In the second scenario you are an established sender with a regular list of recipients. If the ESP is worth a hill of beans, every address you’ve sent to should be valid at this point, so the only questionable ones are the new addresses. Any previous bad addresses were purged when they were imported or when they were first sent to, so the only bad addresses will be those that have either gone bad since your last sending, or are new addresses on the list.

People sometimes provide bad addresses. They may be mistyped, or they may be intentionally incorrect. This is inevitable. As we’ve already pointed out, the obviously bad ones should never even make it into the system, but that leaves the ones that look fine, but are still invalid. These could hurt your deliverability, but only if you have an unusually high number of them. The percentage should be very small if you are using a good ESP and sending to your recipients on a regular basis.
The ISPs know that bad addresses can happen to good senders, so there is very little penalty for a small percentage of bad addresses. If you have less than one percentage of unknown users, it’s unlikely you’ll experience any deliverability problems.

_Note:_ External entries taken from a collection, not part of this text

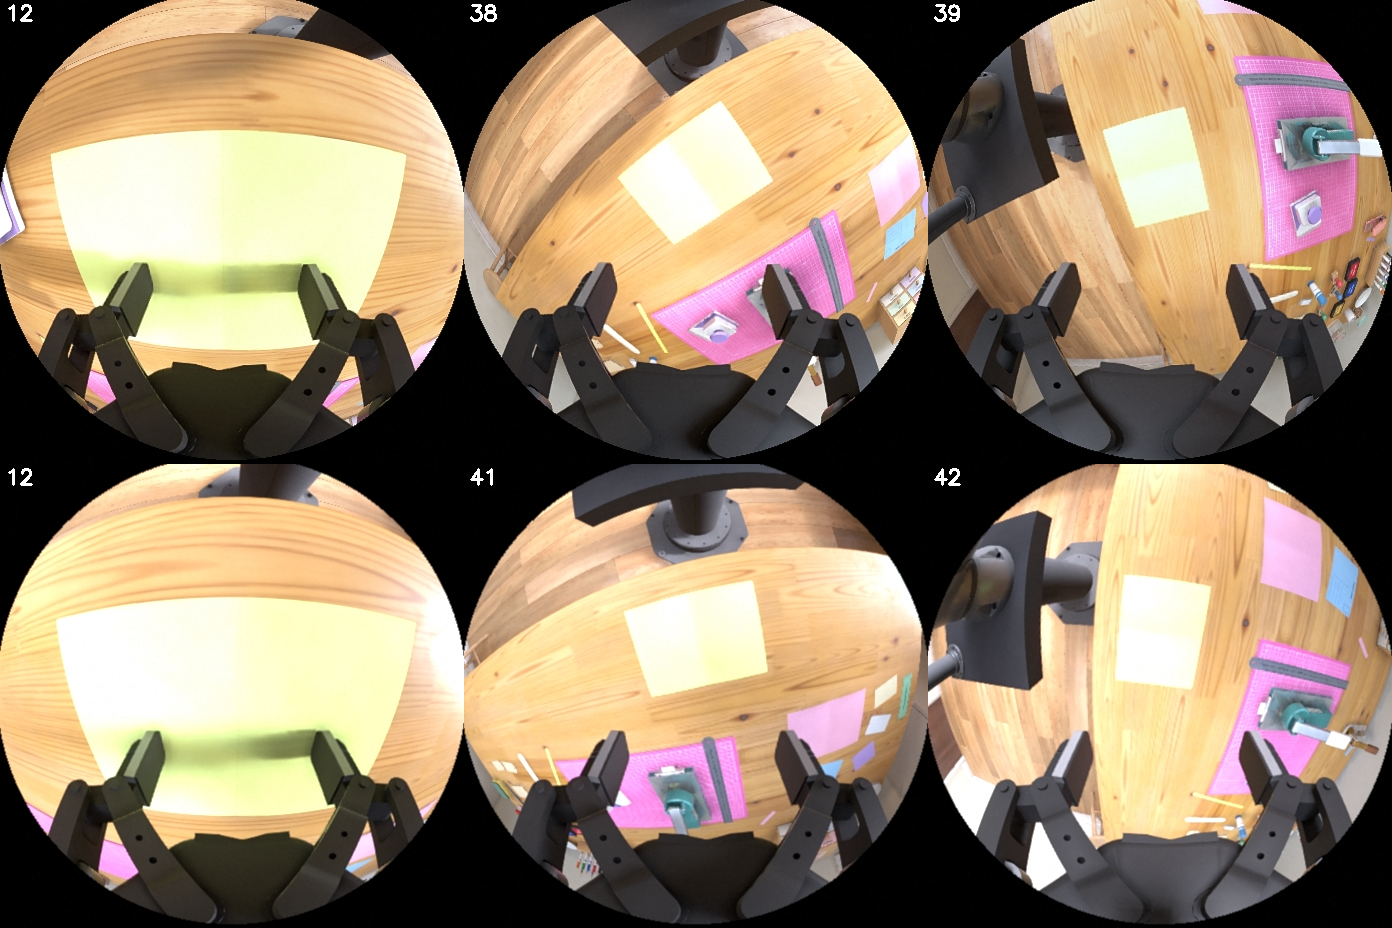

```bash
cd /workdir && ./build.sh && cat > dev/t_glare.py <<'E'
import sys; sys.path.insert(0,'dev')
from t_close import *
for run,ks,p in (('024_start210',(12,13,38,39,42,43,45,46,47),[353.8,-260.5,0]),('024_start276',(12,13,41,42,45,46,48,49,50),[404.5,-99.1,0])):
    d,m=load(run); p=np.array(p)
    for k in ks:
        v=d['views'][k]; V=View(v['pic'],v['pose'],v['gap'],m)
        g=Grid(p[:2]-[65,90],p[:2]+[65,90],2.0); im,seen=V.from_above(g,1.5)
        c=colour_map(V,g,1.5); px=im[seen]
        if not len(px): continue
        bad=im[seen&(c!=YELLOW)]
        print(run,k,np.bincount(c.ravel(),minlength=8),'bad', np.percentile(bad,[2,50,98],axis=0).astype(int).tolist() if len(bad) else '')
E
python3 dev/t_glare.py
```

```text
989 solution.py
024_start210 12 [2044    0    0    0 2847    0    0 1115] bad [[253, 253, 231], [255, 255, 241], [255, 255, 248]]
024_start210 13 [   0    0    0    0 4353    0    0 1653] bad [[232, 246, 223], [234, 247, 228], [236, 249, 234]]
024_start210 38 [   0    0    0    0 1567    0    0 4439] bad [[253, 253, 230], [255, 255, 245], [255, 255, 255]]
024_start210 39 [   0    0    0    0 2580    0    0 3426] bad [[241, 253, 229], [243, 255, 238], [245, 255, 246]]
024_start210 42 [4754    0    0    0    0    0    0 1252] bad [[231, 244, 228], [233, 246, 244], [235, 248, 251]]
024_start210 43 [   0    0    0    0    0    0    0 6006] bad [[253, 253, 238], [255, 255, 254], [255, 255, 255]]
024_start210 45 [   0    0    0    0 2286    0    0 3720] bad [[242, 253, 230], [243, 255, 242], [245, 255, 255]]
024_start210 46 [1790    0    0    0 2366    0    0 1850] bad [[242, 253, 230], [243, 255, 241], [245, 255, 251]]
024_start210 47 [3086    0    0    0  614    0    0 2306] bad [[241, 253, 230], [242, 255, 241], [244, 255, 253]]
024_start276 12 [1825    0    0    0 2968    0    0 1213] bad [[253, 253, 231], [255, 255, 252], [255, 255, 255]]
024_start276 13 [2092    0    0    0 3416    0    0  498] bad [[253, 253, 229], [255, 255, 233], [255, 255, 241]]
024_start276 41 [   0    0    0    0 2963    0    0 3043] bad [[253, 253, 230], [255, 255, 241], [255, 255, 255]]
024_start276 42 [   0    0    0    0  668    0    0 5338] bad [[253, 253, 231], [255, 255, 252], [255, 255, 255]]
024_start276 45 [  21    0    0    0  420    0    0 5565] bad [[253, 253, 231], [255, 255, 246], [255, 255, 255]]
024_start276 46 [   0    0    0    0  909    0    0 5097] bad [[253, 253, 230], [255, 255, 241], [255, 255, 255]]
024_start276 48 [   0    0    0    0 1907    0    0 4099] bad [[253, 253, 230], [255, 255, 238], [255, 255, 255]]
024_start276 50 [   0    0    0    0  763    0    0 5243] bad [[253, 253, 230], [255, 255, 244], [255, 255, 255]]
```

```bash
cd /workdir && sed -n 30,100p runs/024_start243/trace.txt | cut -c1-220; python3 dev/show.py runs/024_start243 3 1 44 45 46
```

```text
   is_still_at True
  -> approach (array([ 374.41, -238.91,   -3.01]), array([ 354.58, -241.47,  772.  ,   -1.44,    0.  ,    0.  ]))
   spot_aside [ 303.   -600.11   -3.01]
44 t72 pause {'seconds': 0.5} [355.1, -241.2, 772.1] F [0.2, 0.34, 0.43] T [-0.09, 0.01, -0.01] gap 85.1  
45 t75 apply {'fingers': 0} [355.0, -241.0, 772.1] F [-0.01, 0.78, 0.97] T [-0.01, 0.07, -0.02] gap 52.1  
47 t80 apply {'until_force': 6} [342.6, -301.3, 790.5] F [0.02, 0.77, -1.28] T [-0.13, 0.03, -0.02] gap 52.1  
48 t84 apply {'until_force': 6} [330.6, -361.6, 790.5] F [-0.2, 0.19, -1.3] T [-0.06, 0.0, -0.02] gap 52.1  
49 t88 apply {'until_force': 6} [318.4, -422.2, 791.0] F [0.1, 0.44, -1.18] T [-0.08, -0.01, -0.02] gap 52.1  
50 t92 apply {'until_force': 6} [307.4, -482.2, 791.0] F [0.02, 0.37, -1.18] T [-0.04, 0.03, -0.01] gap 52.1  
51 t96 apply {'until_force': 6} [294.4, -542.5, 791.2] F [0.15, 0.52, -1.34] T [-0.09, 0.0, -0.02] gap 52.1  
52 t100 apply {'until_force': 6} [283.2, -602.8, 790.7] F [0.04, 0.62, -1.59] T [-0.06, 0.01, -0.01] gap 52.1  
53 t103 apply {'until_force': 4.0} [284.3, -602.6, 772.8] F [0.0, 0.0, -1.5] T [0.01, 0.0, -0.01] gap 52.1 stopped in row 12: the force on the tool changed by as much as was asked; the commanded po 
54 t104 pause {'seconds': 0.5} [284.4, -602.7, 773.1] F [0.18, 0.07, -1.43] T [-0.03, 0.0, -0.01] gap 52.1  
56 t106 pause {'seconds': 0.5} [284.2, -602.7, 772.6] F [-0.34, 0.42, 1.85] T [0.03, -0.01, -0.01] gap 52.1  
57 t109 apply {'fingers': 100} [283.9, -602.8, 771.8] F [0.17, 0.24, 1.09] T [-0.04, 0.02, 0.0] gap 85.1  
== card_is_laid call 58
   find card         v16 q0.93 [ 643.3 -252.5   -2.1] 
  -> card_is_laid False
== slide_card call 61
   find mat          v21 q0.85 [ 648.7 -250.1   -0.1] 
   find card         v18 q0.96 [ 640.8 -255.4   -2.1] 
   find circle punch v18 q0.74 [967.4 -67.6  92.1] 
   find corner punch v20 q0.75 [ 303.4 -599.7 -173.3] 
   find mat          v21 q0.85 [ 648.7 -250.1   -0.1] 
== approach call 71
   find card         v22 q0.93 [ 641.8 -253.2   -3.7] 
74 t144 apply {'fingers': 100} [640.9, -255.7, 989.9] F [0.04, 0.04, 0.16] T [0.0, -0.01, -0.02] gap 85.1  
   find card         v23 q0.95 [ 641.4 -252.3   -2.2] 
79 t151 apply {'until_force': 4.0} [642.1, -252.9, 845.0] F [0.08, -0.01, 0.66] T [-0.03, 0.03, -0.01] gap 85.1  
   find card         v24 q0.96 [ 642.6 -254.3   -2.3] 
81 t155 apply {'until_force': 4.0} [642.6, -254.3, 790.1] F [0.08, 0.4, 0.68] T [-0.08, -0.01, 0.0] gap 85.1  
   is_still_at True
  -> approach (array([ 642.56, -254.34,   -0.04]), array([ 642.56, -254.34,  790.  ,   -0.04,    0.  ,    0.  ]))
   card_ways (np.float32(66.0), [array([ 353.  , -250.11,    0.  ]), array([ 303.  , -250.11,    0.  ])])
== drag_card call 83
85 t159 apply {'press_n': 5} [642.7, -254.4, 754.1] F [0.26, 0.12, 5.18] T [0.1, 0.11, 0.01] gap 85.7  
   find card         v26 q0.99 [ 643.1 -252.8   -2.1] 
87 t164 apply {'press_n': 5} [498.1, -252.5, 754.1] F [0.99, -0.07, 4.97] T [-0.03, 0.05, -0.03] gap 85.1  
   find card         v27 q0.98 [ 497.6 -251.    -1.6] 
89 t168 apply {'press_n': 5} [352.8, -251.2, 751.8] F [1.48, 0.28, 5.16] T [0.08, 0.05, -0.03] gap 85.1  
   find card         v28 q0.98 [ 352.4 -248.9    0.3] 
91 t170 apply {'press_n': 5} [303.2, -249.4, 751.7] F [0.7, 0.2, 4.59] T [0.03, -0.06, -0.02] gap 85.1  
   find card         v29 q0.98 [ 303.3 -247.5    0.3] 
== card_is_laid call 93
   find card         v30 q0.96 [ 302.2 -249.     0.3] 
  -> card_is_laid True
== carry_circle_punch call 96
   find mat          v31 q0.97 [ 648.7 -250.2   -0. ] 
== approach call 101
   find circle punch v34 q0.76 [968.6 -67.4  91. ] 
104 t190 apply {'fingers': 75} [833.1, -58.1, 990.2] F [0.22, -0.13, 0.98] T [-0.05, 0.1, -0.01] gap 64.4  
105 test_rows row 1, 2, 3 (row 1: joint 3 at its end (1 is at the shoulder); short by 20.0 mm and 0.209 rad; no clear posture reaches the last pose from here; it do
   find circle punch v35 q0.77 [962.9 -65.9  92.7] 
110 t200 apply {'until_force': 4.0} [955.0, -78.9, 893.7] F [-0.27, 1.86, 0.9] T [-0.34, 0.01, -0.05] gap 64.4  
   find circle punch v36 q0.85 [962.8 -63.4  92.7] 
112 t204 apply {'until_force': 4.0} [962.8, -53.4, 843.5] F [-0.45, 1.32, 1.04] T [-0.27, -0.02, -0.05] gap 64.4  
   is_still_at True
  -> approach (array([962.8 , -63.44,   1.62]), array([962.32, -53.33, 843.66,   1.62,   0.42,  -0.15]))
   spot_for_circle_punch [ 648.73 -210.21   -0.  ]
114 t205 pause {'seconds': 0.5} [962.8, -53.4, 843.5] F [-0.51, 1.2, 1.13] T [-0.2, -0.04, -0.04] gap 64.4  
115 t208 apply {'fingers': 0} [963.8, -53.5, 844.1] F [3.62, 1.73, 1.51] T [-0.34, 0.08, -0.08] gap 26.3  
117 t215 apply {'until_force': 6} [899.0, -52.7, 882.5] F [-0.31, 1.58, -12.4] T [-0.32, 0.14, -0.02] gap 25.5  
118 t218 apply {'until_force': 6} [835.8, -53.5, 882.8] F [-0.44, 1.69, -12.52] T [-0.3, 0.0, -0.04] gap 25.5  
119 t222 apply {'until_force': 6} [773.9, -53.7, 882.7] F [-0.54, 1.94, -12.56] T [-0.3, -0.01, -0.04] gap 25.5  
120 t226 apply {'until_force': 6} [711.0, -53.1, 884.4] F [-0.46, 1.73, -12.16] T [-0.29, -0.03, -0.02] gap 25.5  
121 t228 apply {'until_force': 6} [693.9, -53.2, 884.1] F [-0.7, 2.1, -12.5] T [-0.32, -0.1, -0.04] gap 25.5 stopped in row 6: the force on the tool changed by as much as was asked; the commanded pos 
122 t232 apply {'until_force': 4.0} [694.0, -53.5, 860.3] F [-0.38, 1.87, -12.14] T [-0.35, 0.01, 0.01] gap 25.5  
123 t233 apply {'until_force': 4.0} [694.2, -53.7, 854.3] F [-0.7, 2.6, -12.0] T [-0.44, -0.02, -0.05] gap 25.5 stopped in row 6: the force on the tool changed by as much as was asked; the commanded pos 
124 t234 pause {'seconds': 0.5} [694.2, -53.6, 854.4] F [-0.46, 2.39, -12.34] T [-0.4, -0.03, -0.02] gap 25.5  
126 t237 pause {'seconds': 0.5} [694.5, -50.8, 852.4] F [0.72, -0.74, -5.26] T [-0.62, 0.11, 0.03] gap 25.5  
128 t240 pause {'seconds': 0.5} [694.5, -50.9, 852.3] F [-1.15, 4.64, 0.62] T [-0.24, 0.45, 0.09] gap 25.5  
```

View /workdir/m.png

So why would you take the subscriber list from your established email marketing program and send them to an outside firm to have them verified? The only reason would be that your ESP has no method of cleaning your list of bad addresses. If that’s the case, it’s time to start shopping for a better Email Software Provider. This is one of the fundamental things one should expect from an ESP.

The Real Secret to Good Deliverability

Going though your email addresses one at a time in search of bad email addresses is neither the best use of your time, nor the best way to improve your deliverability. Honestly, the best things you can do for it are make sure you send at least once a month, don’t buy lists, and make sure your email marketing software knows what to do with bad email addresses.